ANALYSIS/OPINION:
It’s a democratic election, but the choice is between representatives of two strains of anti-democratic forces: an Islamist party and a repressive military. This weekend’s runoff election for Egyptian president pits Mohamed Mursi of the Muslim Brotherhood against former Gen. Ahmed Shafiq, who served as the Mubarak regime’s last prime minister.
How did Egypt come to such a poor choice? Why did more-or-less free and fair elections culminate in a runoff between two candidates with weak democratic credentials?
The answer: Egypt isn’t yet a democratic society. At best it’s “pre-democratic.” Its willingness to embrace elections may yet open up the political system to democracy. But it lacks the democratic values, institutions and customs that would ensure future elections are more than a choice between anti-democratic forces seeking to claim, or hold onto, power.
A recent Pew survey of Egyptian attitudes toward democracy shows just how far that society has to go. Fewer than half of respondents (41 percent) thought women should have the same rights as men, and fewer still (38 percent) believed that religious freedom for minorities is very important. Even more telling, a significant number of those supporting democracy preferred their new government to be modeled on Saudi Arabia’s, not Turkey’s.

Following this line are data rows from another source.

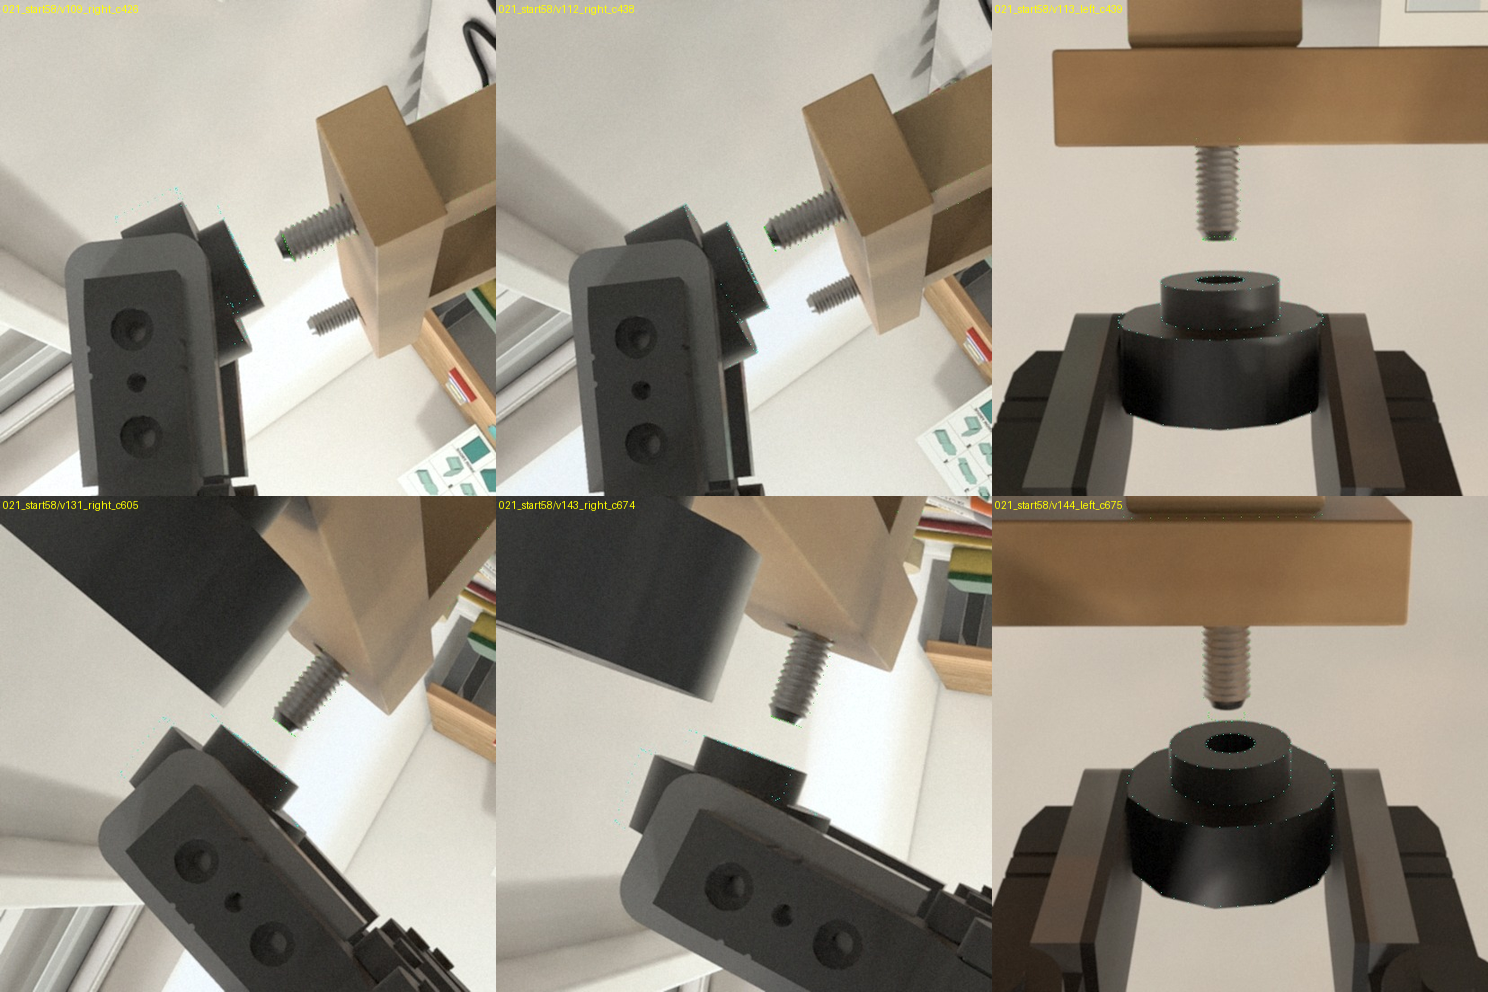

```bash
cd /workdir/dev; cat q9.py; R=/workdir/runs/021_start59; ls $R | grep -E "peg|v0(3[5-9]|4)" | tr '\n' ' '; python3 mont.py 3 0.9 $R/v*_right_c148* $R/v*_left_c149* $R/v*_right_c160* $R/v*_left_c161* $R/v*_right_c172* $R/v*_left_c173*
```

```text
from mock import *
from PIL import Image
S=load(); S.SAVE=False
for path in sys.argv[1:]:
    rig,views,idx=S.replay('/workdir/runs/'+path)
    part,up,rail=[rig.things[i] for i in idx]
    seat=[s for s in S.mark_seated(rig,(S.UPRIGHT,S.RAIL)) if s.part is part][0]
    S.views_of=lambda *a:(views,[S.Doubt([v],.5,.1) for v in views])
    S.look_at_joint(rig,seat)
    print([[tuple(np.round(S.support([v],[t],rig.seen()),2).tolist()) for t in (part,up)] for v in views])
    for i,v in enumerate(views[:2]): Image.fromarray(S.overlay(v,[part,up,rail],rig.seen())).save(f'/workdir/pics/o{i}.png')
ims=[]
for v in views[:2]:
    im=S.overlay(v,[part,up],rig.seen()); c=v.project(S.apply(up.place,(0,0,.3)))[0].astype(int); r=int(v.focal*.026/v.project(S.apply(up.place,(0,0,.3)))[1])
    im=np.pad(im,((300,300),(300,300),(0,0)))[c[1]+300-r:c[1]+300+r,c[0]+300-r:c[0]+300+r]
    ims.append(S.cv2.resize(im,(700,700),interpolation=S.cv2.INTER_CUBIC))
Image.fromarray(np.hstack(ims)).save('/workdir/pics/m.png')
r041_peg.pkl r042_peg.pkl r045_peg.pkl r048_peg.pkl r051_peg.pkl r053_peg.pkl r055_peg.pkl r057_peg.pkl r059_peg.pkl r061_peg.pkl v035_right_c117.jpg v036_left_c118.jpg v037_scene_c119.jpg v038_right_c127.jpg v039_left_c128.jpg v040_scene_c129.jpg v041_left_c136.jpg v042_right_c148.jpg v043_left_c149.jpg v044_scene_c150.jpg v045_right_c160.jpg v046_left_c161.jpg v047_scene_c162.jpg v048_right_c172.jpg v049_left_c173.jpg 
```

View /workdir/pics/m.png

Elections are a means for people to choose their leaders. If a society holds anti-democratic and illiberal values, it will choose anti-democratic and illiberal leaders. That appears to be happening in Egypt, and also in Russia. Elections there are not completely free and fair, but clearly a sizable part of Russian society is content to be ruled by a corrupt and authoritarian leader like Vladimir Putin. Why they do is a long story, but surely one reason is that many Russians have not bought into the main tenets of democratic society.
Specifically, there must be commitments to political pluralism and revolving power. When out of power, a party must see itself as the loyal opposition — loyal not exclusively to its party base, but to the democratic system. No “higher” commitments to religious sectarianism, race, ethnicity, or even nationalism should ever trump a party’s commitment to democracy itself. There must be a firm belief in the rule of law and an independent judiciary to prevent corruption. Individual and minority rights must be firmly protected by the law and accepted by the majority of the people.

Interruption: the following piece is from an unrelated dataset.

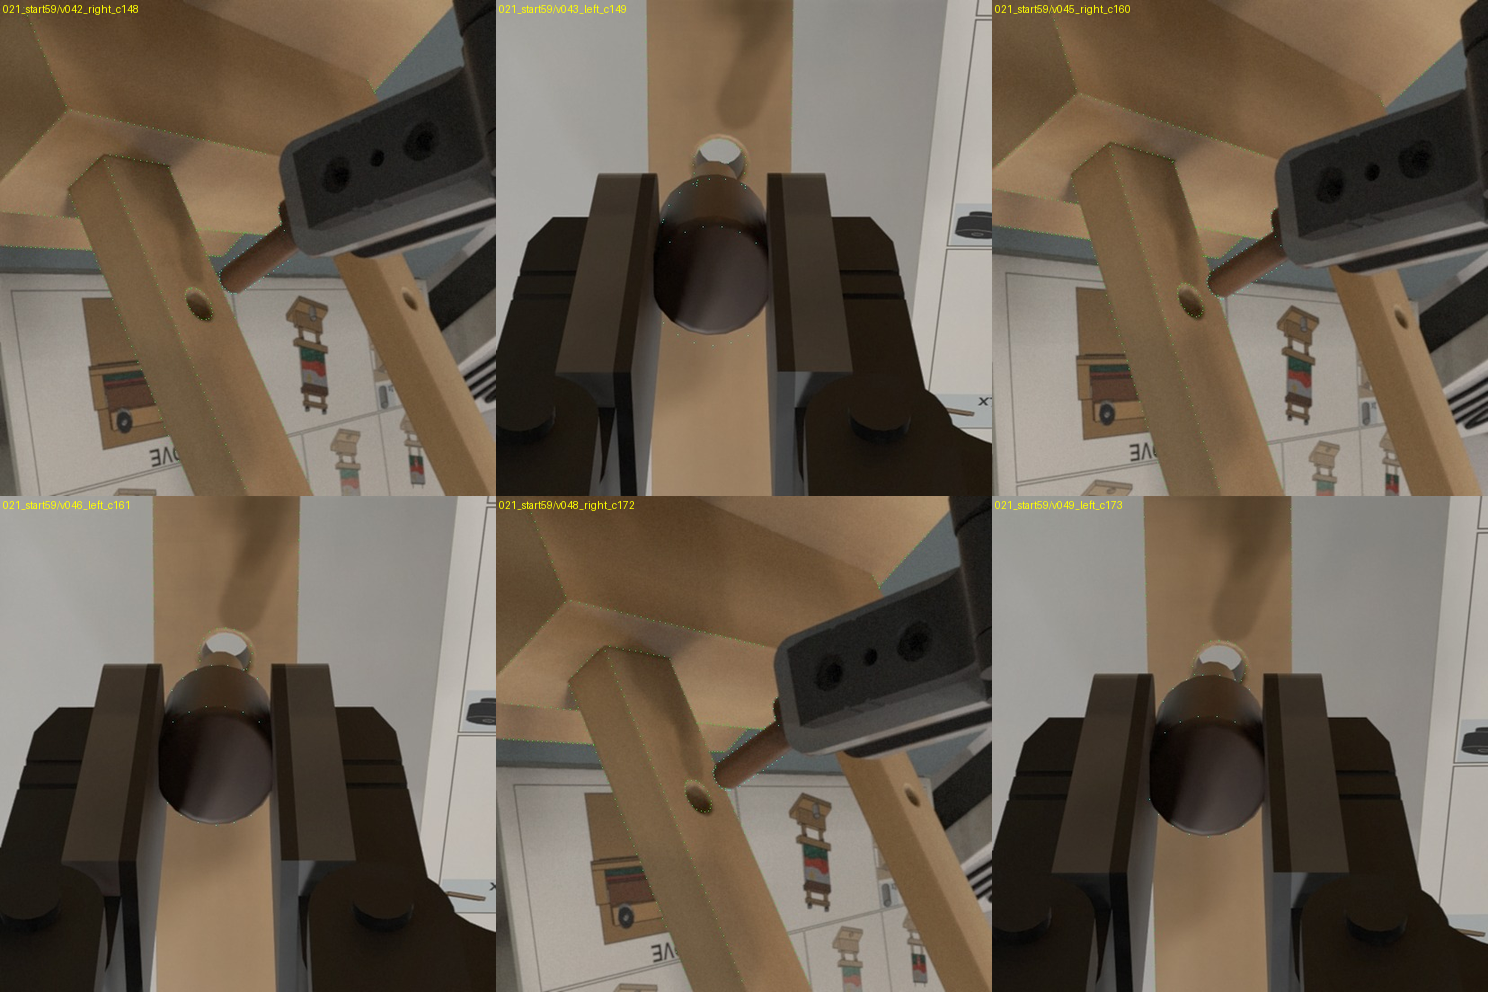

We find these characteristics in liberal democracies like the U.S. We don’t in Russia, Venezuela, Iran, or even Egypt, which hold elections but cannot reliably be called democracies.
Why do these distinctions matter? Because it is all too easy to assume that a country is naturally on course to democracy when it has embraced elections.
Elections in Egypt may discipline nondemocratic tendencies in society and pave the way for democracy as a set of values and institutions. Or maybe not. The Muslim Brotherhood, in the not-so-venerable tradition of “one vote, one time,” could use its control of parliament and the presidency to subvert the democratic process. It’s not as if this has never been done before. Islamist extremists hijacked the revolution in Iran and cloaked dictatorship in pseudo-democratic institutions.
It also matters because all too often we treat sectarian conflicts and civil wars as morality plays between democracy and non-democracy. The Syrian conflict is heavily sectarian. There are democratic groups in the opposition; there are also anti-democratic Islamist groups, some even linked to al Qaeda. Who knows who’d prevail in a free election?
Not knowing who exactly to back in the Syrian opposition is no excuse to go easy on President Bashar Assad. But neither should we blithely assume that all we need do is get rid of him and democracy will break out.
Free and fair elections are indispensable to democracy. You can’t have democracy without them. But neither can you have democracy without an even greater commitment to the values, institutions and customs that make it work.